7 – What do you see the current role of the writer being in larger culture? Does s/he even have one? What do you think the role of the writer should be?
In general, the role is having vision. Specifically, that could mean being observant about present situations of society. That could also mean looking forward to what is possible and pushing humanity toward its positive potentials.
8 - Do you find the process of working with an outside editor difficult or essential (or both)?
Besides some minor things when finalizing my chapbooks, I haven't experienced much active editing work.
9 - What is the best piece of advice you've heard (not necessarily given to you directly)?
I'm thinking of the advice that Susan Wood gave in her poetry workshop at Rice University, advice that quickly made me a better poet (this was my first workshop). The advice was that you need to discover something while writing the poem, that you shouldn't go into the poem already knowing where it is going and forcing it to remain on "track." It needs to evolve, shift--if you aren't surprised at some point when writing the poem, your reader will not be surprised (making for dull reading).

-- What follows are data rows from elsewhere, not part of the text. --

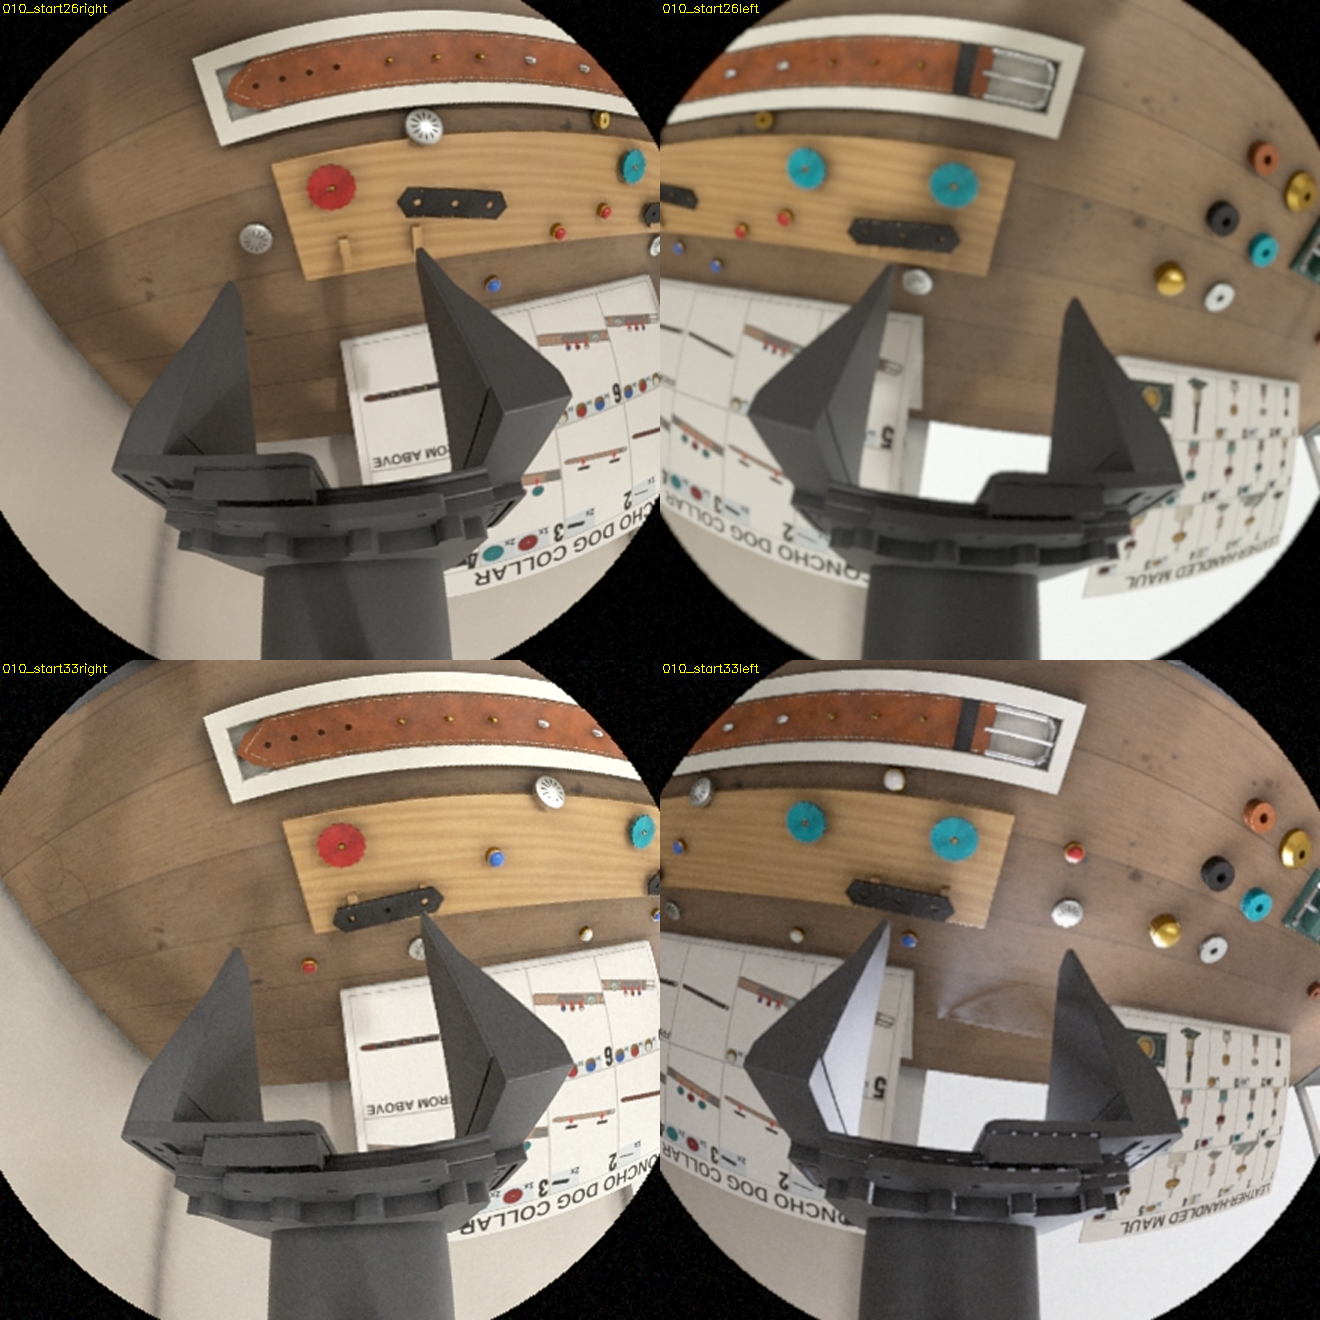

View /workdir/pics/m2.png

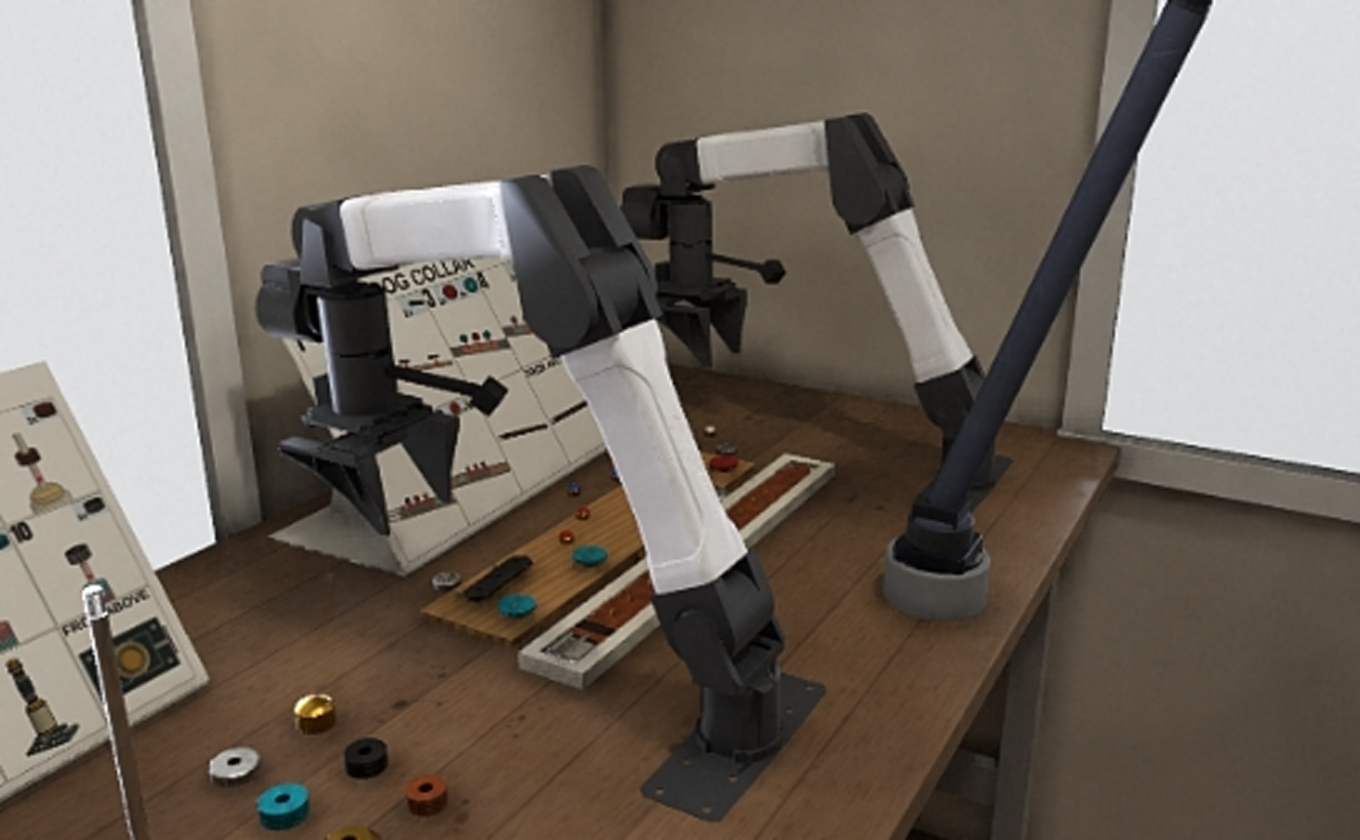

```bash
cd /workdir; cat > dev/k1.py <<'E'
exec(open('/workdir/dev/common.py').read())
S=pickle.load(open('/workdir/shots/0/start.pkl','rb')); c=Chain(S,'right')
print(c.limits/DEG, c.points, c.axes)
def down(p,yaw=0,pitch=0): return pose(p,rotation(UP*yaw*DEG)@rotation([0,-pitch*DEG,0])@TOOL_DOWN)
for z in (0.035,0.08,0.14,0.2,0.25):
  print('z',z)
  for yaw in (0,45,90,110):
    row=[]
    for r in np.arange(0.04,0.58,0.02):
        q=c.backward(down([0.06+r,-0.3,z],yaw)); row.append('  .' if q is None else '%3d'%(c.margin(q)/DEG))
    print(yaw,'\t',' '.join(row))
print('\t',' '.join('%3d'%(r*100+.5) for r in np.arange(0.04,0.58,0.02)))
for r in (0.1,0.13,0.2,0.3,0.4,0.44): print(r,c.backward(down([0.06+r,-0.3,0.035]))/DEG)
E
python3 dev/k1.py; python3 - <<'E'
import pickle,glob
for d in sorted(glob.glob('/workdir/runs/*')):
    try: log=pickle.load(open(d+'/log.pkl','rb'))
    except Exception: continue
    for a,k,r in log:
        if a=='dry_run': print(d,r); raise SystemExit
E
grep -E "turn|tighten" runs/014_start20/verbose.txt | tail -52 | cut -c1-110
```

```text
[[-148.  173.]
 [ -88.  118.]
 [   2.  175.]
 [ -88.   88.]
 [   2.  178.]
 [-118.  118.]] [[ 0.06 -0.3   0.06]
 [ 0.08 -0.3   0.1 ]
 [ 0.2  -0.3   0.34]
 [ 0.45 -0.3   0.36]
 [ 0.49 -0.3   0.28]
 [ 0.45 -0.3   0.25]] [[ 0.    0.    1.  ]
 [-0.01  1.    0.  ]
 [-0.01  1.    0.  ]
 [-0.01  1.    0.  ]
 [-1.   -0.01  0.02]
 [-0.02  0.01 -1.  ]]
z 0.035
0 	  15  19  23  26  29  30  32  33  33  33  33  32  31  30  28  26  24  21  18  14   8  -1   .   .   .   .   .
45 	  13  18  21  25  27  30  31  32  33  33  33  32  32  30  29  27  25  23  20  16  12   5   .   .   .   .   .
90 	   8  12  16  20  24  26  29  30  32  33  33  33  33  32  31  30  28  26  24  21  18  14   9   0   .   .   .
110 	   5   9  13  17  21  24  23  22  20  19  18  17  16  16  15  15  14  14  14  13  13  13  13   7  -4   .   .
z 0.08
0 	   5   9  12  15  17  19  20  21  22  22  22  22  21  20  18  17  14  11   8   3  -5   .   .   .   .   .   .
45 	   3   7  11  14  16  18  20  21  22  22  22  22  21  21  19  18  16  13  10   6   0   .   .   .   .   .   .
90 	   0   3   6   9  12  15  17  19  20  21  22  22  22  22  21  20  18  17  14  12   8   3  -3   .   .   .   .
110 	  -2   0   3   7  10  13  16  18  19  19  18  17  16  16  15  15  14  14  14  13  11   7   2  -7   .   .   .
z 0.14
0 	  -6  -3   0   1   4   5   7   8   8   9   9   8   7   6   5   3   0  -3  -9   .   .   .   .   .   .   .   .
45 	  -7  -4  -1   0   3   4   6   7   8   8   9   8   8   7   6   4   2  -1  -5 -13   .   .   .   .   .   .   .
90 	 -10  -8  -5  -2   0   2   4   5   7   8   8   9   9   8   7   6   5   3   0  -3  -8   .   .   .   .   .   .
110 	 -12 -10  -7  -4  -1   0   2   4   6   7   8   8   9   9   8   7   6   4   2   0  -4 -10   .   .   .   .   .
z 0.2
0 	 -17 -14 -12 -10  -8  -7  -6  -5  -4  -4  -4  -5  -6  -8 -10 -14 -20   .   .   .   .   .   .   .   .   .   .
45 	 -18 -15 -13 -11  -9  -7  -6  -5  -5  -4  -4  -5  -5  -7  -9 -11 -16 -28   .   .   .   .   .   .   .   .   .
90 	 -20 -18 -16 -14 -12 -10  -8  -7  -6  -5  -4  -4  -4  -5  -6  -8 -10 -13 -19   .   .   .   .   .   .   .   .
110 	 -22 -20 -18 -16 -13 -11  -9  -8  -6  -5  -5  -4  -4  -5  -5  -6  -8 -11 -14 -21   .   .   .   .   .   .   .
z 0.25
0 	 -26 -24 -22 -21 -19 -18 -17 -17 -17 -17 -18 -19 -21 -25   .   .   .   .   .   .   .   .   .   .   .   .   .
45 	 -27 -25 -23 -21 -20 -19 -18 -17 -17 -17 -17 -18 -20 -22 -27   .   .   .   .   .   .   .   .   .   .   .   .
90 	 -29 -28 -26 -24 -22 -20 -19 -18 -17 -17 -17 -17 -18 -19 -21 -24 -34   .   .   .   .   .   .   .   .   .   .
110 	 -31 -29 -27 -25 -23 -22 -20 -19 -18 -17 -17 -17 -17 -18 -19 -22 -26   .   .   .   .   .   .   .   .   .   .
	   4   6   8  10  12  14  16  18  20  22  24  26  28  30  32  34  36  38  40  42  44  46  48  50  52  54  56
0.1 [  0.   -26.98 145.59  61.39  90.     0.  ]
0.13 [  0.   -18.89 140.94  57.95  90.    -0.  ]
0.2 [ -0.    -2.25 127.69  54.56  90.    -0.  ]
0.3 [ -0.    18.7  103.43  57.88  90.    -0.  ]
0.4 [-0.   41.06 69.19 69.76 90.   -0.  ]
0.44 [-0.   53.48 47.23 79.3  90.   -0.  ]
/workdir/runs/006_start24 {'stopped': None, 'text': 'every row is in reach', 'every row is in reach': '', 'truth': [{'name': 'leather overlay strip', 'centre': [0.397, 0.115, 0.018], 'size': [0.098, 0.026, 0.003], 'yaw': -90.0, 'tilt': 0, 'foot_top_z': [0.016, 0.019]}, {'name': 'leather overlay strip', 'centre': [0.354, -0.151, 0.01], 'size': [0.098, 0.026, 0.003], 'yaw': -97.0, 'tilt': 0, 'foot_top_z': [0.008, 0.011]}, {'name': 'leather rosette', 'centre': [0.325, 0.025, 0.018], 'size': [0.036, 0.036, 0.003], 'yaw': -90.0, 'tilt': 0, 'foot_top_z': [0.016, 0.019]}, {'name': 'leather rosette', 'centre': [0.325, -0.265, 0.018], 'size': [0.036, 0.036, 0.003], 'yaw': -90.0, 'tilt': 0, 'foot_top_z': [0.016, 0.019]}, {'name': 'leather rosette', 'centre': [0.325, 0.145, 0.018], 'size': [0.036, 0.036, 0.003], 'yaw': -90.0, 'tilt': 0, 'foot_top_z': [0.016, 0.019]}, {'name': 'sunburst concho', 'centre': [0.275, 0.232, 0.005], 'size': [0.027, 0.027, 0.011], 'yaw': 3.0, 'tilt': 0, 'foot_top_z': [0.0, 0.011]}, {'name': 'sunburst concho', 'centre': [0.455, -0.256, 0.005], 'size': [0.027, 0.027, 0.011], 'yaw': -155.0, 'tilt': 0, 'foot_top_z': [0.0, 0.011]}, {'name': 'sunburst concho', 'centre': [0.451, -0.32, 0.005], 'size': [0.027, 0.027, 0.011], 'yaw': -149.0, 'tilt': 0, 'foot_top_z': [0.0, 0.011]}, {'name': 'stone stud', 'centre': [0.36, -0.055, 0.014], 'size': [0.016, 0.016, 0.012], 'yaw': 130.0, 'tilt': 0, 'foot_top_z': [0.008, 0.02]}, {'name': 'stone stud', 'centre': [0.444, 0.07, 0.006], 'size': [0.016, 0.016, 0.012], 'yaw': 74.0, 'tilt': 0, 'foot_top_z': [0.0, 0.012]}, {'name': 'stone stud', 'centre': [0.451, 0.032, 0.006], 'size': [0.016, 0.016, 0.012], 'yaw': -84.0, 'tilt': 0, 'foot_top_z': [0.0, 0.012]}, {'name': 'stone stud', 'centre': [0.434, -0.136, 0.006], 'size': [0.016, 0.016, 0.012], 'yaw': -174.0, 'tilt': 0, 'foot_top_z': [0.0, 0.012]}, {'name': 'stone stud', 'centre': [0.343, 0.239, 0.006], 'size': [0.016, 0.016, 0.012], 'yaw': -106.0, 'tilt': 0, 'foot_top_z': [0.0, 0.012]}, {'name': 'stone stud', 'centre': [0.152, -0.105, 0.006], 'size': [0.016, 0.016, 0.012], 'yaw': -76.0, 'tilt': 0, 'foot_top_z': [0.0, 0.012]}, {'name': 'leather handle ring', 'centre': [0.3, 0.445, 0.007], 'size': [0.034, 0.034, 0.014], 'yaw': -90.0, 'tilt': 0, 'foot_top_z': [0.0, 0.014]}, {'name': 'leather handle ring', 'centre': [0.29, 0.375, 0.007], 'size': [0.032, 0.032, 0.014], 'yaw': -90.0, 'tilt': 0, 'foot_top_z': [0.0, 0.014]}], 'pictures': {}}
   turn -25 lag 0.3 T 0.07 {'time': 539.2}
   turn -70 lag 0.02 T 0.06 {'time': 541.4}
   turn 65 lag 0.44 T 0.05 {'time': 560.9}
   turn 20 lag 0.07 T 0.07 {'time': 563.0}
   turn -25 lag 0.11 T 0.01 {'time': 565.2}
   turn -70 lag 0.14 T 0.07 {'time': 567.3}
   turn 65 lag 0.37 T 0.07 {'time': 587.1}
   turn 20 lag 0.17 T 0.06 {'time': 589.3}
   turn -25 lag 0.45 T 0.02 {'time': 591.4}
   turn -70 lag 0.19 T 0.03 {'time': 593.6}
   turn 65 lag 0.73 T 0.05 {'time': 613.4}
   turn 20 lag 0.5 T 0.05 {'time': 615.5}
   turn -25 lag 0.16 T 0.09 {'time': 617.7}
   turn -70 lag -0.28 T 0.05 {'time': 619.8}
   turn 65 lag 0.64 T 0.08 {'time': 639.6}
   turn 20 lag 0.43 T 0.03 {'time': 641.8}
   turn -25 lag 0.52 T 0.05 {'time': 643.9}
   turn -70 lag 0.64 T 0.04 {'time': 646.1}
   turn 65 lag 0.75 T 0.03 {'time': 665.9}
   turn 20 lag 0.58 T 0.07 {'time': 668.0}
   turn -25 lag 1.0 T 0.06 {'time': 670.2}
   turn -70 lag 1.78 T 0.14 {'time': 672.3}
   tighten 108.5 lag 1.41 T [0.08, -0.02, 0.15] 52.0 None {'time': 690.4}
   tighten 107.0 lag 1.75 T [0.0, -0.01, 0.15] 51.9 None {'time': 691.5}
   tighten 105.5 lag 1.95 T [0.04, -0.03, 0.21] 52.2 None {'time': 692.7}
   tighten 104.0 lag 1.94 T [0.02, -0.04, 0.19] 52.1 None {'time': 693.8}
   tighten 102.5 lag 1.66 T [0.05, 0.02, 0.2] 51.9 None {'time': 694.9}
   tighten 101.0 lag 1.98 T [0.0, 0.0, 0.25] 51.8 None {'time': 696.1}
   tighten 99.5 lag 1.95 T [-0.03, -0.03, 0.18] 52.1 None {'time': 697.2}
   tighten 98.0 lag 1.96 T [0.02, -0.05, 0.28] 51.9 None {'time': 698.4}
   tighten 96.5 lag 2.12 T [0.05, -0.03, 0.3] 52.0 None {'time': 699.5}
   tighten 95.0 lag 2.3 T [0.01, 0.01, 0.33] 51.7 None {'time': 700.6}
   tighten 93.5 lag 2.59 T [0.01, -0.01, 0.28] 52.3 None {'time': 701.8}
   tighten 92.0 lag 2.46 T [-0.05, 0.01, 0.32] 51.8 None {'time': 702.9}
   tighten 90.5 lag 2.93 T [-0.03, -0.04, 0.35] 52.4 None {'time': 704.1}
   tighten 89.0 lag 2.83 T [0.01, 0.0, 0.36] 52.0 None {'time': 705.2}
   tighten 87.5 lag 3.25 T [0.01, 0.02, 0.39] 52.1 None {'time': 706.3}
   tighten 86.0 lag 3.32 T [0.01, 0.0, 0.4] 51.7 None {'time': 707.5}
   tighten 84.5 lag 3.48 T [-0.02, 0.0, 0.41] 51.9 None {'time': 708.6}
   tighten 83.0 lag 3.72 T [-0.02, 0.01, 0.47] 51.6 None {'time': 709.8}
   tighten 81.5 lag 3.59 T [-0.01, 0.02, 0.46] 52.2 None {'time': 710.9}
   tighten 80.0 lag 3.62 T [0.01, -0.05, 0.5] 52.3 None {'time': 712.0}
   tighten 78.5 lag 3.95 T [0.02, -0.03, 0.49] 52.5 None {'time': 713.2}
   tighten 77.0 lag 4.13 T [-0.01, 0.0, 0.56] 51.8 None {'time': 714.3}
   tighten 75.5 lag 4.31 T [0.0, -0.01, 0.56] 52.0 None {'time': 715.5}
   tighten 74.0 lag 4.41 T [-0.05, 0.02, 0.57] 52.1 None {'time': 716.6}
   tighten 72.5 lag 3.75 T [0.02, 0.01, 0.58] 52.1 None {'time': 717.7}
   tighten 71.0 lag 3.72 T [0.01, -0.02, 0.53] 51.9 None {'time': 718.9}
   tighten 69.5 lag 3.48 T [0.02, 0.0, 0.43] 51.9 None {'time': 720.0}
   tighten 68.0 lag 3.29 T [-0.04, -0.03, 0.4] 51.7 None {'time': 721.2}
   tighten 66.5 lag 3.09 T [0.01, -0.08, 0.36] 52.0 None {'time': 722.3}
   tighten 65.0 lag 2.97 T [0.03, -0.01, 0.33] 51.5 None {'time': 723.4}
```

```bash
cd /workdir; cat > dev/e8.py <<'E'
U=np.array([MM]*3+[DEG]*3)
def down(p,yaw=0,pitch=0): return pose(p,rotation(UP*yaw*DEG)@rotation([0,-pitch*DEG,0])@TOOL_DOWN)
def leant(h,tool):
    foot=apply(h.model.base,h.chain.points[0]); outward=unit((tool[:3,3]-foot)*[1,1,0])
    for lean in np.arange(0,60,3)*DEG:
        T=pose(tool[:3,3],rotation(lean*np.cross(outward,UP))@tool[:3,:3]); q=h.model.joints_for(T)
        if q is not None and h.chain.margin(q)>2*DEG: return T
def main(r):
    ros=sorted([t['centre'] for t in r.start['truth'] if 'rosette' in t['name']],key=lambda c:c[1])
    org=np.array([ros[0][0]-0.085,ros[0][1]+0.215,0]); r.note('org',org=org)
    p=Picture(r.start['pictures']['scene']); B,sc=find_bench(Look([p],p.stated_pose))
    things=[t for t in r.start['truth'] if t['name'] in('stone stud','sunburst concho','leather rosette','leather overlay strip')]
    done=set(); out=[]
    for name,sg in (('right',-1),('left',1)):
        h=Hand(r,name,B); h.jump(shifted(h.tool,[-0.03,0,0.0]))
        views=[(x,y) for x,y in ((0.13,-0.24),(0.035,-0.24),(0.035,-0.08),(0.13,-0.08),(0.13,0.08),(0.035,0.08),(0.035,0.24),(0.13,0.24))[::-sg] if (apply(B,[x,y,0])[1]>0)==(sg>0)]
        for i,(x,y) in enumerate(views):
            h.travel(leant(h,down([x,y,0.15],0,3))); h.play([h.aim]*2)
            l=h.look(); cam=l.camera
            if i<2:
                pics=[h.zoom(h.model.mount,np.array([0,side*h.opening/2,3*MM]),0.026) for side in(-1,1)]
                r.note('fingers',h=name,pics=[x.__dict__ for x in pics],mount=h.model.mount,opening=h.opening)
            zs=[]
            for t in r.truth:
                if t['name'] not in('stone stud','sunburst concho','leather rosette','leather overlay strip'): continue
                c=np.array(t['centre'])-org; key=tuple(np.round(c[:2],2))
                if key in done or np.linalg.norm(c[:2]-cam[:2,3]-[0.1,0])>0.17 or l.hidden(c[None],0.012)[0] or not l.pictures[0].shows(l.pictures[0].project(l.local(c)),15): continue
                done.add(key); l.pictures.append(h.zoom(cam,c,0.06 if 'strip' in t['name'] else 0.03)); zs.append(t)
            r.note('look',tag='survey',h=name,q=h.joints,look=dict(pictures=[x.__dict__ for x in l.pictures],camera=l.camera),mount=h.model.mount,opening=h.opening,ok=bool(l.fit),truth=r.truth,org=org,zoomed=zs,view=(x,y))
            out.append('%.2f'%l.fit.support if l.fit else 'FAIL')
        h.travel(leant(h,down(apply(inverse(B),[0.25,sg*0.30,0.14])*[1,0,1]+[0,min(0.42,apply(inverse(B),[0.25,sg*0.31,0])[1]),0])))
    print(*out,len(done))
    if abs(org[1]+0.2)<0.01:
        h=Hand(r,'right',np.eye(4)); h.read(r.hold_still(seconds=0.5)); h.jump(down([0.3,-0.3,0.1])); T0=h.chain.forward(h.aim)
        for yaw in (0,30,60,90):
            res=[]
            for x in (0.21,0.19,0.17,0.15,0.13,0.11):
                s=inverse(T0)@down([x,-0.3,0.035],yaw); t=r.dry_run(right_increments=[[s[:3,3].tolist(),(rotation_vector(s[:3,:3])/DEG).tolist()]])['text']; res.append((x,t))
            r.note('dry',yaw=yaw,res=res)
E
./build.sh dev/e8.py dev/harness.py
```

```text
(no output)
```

10 - What kind of writing routine do you tend to keep, or do you even have one? How does a typical day (for you) begin?
While I have written at all times of day, usually I'll find myself writing at night. I like it best when my brain is close to dreaming.
11 - When your writing gets stalled, where do you turn or return for (for lack of a better word) inspiration?
I'll reread my most recent poetry and busy myself with submitting poems, which requires me to read the journals to which I'm submitting to get a sense of what their taste has been like lately. I may also watch science programs or read weird-but-true types of news in order to experience some of the sublime that'll push me into having something interesting to say.
12 - What fragrance reminds you of home?
"Home" is a challenging concept for me as a dual citizen and someone who moved around a lot growing up, and the sister of fragrance, taste, is a bit more alluring to me. I'll say the smell and taste of farofa (farina of cassava cooked, ideally with some roasted garlic in there), a Brazilian side dish, makes me feel at home.
13 - David W. McFadden once said that books come from books, but are there any other forms that influence your work, whether nature, music, science or visual art?
Science, especially chemistry and physics. Psychology as well. These taught me precision of word choice as well as the importance of words relating to each other.
14 - What other writers or writings are important for your work, or simply your life outside of your work?
James Joyce, Paul Celan, the Oulipo, Christian Bök, and Lyn Hejinian's Language of Inquiry are the main ones that come to mind at the moment.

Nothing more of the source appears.